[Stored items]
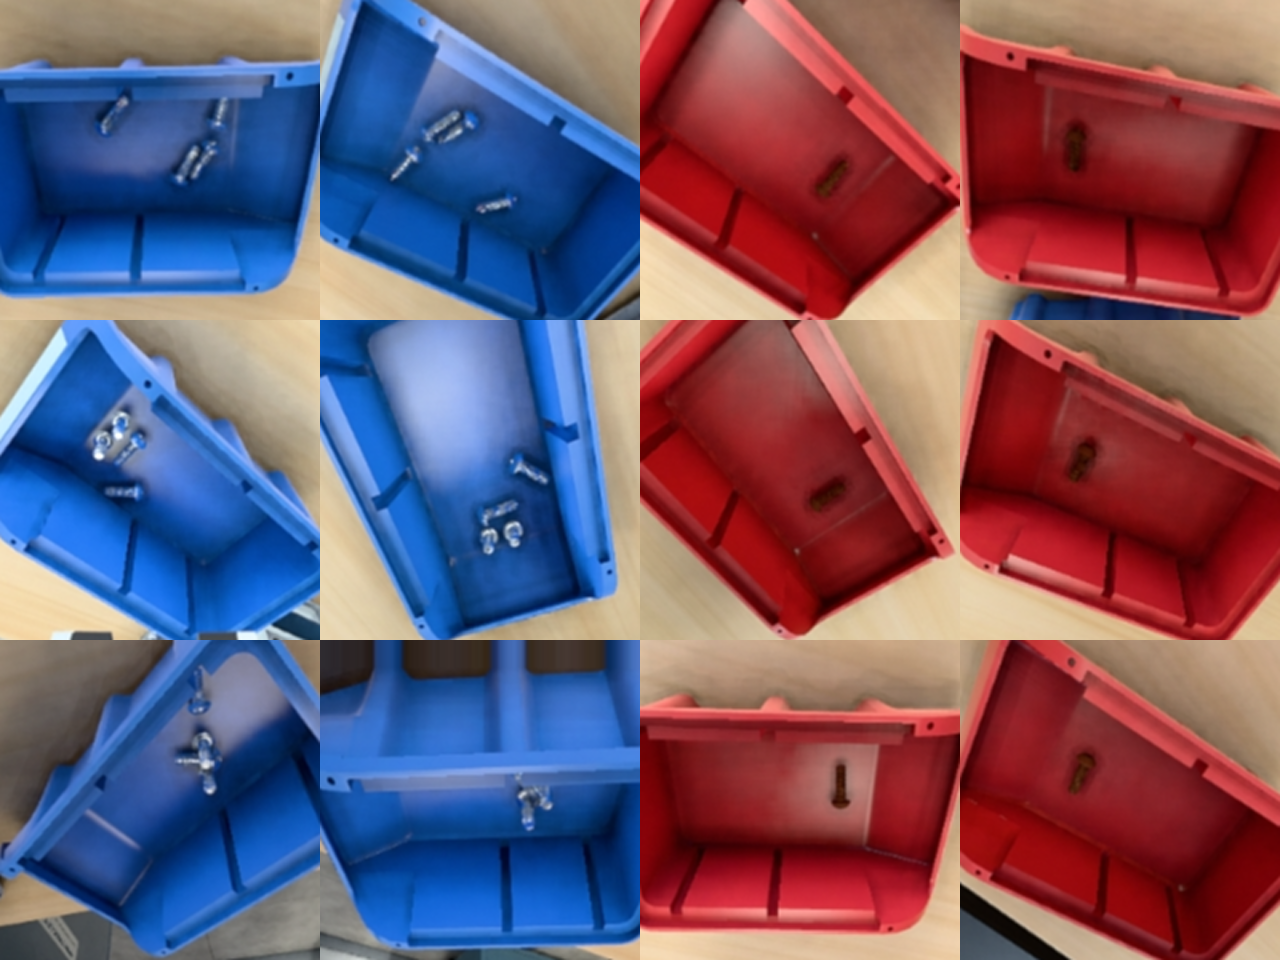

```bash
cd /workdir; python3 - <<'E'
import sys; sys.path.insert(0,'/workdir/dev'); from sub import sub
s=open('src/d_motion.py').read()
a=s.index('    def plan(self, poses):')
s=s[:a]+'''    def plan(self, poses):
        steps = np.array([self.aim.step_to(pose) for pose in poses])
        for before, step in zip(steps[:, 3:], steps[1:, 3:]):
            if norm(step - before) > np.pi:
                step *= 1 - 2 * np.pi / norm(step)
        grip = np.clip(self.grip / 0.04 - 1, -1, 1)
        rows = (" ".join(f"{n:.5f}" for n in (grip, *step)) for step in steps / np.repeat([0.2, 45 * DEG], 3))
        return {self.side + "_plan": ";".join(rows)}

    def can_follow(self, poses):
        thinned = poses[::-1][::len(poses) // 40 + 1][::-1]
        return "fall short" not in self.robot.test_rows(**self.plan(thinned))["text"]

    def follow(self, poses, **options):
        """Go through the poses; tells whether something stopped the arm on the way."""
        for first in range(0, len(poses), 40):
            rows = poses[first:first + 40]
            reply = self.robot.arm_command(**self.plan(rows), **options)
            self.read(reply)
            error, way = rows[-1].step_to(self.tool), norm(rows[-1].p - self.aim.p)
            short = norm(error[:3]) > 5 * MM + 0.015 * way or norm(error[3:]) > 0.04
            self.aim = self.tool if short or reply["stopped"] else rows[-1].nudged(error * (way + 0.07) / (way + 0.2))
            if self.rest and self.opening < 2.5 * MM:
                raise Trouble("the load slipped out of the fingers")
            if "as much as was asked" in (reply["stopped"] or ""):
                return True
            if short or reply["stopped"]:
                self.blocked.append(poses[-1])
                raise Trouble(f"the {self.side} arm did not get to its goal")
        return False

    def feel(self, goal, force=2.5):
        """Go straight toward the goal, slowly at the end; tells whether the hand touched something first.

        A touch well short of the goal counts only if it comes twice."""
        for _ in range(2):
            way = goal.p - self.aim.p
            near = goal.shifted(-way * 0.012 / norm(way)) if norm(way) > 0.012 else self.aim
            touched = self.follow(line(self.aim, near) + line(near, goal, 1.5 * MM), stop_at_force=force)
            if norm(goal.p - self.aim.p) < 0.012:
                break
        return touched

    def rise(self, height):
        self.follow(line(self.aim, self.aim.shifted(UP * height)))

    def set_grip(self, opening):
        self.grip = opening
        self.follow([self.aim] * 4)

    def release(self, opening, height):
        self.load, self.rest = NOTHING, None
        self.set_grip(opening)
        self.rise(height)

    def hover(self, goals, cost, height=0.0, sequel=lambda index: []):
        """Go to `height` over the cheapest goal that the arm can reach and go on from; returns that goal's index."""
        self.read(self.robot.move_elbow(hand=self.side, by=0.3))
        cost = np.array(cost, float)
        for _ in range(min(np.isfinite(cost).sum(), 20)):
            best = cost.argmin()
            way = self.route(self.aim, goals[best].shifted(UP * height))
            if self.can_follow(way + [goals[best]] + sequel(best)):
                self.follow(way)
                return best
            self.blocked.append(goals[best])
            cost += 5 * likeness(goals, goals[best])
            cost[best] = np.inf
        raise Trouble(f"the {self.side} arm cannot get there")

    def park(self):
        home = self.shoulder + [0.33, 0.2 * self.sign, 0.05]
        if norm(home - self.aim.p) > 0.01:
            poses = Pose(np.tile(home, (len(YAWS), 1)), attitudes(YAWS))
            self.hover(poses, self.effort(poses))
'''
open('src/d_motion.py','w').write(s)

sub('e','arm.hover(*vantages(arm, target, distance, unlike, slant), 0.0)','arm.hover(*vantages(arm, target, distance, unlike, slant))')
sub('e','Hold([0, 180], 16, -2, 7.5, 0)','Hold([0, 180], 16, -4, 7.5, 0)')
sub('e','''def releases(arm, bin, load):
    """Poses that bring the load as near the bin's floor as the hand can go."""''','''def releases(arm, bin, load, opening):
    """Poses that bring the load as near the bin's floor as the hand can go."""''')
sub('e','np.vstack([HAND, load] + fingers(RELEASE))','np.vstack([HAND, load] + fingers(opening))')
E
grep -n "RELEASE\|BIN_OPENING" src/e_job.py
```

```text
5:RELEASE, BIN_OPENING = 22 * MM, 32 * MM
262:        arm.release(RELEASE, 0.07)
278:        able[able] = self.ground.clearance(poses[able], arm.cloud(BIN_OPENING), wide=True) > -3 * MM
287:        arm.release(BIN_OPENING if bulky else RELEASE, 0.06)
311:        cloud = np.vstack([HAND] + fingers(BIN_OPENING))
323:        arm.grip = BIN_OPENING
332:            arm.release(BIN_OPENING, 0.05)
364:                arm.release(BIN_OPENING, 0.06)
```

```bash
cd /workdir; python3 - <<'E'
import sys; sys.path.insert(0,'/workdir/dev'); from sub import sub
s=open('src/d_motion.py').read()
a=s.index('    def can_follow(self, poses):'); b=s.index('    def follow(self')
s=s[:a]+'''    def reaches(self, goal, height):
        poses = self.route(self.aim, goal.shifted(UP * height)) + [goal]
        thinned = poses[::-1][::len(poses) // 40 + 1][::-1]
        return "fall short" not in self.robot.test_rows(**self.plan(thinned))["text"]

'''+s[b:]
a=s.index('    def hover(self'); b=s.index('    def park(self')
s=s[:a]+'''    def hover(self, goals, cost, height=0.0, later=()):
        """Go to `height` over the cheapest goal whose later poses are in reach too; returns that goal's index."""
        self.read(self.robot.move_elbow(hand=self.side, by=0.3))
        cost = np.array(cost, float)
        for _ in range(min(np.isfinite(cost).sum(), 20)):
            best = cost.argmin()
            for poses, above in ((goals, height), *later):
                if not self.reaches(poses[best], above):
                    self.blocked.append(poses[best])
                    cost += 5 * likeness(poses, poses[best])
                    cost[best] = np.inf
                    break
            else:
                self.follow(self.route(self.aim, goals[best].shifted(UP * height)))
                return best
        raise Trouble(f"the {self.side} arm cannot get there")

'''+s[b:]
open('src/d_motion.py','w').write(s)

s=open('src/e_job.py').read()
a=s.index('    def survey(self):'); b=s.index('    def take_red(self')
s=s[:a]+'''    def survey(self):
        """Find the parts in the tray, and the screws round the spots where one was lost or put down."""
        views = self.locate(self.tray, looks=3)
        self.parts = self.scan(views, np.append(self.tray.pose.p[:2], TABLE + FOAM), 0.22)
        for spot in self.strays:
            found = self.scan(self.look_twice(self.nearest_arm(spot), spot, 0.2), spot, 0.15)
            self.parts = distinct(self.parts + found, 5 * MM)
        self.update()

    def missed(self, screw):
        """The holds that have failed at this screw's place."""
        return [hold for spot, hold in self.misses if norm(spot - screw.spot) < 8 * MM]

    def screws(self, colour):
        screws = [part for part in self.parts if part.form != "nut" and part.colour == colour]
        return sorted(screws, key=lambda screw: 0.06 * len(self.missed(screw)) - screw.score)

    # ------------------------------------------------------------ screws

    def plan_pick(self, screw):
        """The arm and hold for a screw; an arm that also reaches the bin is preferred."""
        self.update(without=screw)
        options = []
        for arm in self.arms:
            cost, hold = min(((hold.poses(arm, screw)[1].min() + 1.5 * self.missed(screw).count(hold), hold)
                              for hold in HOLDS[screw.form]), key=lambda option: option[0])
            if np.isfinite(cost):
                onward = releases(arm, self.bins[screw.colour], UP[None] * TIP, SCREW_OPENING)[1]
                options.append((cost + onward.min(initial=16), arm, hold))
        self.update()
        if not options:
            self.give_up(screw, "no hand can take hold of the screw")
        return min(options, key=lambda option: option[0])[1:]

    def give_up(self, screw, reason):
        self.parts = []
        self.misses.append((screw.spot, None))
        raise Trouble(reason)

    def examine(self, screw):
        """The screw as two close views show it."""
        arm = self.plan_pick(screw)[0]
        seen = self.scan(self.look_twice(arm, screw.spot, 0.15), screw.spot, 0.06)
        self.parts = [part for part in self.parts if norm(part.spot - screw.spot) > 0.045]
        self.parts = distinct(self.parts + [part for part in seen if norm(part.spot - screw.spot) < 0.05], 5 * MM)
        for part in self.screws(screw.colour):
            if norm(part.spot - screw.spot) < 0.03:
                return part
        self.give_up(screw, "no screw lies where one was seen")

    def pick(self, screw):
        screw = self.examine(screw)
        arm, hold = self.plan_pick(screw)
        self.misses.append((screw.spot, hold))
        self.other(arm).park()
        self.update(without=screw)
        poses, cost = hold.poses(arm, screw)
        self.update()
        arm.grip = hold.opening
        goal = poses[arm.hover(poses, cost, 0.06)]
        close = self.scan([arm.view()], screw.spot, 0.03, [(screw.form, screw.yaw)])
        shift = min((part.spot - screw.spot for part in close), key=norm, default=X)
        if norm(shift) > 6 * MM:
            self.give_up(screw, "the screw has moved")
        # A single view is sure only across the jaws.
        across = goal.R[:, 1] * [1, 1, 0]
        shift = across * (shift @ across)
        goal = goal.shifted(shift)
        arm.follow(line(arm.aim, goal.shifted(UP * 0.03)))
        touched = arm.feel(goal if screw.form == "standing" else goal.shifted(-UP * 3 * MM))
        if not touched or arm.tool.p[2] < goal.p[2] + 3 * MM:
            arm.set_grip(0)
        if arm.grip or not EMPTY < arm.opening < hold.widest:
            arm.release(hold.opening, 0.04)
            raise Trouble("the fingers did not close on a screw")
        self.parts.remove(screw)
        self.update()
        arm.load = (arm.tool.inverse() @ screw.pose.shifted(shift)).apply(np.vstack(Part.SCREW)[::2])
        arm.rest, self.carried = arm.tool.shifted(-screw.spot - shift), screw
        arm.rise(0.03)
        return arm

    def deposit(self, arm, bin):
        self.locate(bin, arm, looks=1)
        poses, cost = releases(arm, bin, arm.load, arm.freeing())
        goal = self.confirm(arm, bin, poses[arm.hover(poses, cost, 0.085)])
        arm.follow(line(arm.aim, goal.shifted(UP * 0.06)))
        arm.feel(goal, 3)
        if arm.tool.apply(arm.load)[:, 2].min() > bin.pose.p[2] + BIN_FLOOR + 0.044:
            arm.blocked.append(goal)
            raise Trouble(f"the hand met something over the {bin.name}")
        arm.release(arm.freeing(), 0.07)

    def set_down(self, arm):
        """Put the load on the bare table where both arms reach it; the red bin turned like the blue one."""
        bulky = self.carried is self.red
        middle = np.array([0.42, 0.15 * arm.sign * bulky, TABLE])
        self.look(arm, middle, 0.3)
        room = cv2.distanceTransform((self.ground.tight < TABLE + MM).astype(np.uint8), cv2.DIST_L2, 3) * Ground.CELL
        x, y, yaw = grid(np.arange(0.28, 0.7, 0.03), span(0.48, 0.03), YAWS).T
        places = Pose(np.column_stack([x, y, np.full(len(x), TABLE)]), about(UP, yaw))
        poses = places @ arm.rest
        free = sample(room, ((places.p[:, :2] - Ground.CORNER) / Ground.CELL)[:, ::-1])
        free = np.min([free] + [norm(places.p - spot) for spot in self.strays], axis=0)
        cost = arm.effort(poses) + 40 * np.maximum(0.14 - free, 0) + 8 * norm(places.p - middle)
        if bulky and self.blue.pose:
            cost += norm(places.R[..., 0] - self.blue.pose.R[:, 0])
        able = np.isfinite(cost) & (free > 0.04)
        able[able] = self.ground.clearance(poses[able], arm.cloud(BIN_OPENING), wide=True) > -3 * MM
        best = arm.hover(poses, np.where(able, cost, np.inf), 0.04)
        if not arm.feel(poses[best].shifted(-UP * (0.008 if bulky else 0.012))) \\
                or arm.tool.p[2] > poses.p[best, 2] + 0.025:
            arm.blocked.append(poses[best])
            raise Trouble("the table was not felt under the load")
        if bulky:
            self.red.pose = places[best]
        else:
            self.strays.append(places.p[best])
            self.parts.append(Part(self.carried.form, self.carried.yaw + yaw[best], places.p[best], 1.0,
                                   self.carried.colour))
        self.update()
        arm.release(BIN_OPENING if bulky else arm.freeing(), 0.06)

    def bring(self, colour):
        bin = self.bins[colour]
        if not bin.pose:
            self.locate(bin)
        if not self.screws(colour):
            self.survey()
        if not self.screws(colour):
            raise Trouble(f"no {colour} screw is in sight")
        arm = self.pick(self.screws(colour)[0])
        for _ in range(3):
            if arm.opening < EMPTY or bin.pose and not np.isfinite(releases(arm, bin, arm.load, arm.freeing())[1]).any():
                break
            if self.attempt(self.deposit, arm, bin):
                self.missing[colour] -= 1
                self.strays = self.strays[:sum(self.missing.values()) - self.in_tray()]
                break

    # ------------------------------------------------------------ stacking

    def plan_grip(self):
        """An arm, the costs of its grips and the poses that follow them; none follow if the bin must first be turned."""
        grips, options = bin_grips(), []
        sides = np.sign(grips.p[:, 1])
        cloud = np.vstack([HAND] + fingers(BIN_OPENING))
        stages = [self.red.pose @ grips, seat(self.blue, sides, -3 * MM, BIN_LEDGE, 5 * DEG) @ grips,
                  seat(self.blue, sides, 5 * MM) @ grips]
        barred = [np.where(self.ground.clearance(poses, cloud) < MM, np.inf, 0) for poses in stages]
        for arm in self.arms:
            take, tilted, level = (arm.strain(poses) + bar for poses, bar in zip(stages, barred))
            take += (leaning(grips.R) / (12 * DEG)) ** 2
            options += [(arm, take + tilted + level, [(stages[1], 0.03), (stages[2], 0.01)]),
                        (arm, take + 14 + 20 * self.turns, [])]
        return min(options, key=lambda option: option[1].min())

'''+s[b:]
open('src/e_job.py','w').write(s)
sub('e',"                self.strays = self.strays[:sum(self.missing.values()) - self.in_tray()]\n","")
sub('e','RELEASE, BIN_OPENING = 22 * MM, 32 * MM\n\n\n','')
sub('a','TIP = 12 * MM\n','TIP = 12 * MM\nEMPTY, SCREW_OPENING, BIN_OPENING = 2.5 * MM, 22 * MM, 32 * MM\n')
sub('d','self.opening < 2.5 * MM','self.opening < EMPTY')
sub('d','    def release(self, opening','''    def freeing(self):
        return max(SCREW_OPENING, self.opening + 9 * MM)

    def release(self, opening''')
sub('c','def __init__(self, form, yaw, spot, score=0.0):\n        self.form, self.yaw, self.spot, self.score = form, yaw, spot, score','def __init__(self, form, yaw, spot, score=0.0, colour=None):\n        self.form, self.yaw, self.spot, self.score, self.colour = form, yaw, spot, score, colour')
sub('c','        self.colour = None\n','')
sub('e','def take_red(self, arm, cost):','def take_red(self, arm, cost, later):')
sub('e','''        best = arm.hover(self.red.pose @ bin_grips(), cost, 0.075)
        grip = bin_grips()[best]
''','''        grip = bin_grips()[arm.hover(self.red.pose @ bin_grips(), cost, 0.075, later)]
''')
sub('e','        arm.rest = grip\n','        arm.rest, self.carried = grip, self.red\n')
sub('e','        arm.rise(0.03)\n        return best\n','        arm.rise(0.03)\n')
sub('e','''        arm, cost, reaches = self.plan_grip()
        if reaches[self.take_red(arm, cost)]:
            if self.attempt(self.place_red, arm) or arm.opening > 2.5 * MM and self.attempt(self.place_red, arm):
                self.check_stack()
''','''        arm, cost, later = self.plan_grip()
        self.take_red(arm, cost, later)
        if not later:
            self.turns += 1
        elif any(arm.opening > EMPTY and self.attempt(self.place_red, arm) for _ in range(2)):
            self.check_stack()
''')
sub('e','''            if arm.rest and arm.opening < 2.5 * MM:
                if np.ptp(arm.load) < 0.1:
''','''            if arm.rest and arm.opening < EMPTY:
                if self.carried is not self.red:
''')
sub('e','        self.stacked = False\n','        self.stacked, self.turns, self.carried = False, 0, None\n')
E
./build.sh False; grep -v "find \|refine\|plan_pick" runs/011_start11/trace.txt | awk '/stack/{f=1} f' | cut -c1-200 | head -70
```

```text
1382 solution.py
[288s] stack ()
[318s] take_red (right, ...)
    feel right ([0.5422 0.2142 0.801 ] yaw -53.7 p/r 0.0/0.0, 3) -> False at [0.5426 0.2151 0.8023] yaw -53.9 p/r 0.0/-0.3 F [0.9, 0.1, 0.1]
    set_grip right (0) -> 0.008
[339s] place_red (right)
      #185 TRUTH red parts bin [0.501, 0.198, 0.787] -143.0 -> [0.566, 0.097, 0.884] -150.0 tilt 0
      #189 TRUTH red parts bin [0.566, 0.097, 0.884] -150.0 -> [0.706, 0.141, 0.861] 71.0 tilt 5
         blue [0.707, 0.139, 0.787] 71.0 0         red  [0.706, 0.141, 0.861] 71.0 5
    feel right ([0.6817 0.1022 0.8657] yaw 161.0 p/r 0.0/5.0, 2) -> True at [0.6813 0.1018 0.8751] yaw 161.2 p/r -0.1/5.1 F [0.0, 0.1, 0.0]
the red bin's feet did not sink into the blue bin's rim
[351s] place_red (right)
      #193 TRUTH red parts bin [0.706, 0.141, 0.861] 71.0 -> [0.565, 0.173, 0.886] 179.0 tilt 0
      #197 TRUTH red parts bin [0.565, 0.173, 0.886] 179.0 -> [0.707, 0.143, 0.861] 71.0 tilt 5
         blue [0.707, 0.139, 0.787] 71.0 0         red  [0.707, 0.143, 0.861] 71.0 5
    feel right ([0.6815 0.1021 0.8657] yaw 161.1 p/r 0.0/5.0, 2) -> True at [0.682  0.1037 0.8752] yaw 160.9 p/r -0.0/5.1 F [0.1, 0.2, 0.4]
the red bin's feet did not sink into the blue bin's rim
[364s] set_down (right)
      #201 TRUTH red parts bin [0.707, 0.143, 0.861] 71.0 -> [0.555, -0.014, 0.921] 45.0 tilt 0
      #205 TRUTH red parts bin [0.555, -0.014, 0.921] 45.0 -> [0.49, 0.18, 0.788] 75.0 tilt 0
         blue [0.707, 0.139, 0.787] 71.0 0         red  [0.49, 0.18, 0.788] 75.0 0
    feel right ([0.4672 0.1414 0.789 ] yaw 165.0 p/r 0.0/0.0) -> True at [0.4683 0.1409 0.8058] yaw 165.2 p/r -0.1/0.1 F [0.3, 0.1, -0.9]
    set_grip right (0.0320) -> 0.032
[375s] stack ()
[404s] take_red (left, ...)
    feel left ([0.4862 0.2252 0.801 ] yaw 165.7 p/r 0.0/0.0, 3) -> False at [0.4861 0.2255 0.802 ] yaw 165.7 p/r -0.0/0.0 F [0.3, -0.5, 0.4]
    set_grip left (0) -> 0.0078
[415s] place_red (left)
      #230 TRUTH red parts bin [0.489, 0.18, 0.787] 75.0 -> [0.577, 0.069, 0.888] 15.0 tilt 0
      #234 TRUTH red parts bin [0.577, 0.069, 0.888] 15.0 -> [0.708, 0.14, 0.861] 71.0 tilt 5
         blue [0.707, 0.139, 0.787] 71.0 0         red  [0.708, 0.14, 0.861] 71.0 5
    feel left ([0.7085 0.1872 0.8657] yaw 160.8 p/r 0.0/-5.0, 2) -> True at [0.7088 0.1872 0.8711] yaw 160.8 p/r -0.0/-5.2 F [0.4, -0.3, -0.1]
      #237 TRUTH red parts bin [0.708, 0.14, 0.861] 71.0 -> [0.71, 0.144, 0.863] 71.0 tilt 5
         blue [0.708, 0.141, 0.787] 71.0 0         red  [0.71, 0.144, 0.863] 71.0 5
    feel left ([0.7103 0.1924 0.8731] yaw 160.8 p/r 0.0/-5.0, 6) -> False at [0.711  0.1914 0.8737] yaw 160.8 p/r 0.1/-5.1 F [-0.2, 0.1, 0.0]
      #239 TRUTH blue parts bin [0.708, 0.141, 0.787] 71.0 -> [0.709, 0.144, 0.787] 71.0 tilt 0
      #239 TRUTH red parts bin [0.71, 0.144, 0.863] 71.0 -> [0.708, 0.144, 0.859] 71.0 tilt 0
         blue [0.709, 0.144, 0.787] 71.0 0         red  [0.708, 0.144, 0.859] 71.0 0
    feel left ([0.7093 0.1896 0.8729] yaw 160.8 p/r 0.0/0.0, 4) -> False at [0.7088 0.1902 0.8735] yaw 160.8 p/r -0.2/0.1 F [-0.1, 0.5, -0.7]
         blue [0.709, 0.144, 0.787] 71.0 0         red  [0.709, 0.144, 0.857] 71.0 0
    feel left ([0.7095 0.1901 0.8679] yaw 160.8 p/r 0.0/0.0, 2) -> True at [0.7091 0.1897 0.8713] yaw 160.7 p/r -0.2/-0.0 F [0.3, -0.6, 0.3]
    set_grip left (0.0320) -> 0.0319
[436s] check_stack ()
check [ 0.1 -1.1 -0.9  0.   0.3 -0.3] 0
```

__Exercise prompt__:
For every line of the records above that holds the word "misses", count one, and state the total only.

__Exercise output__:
3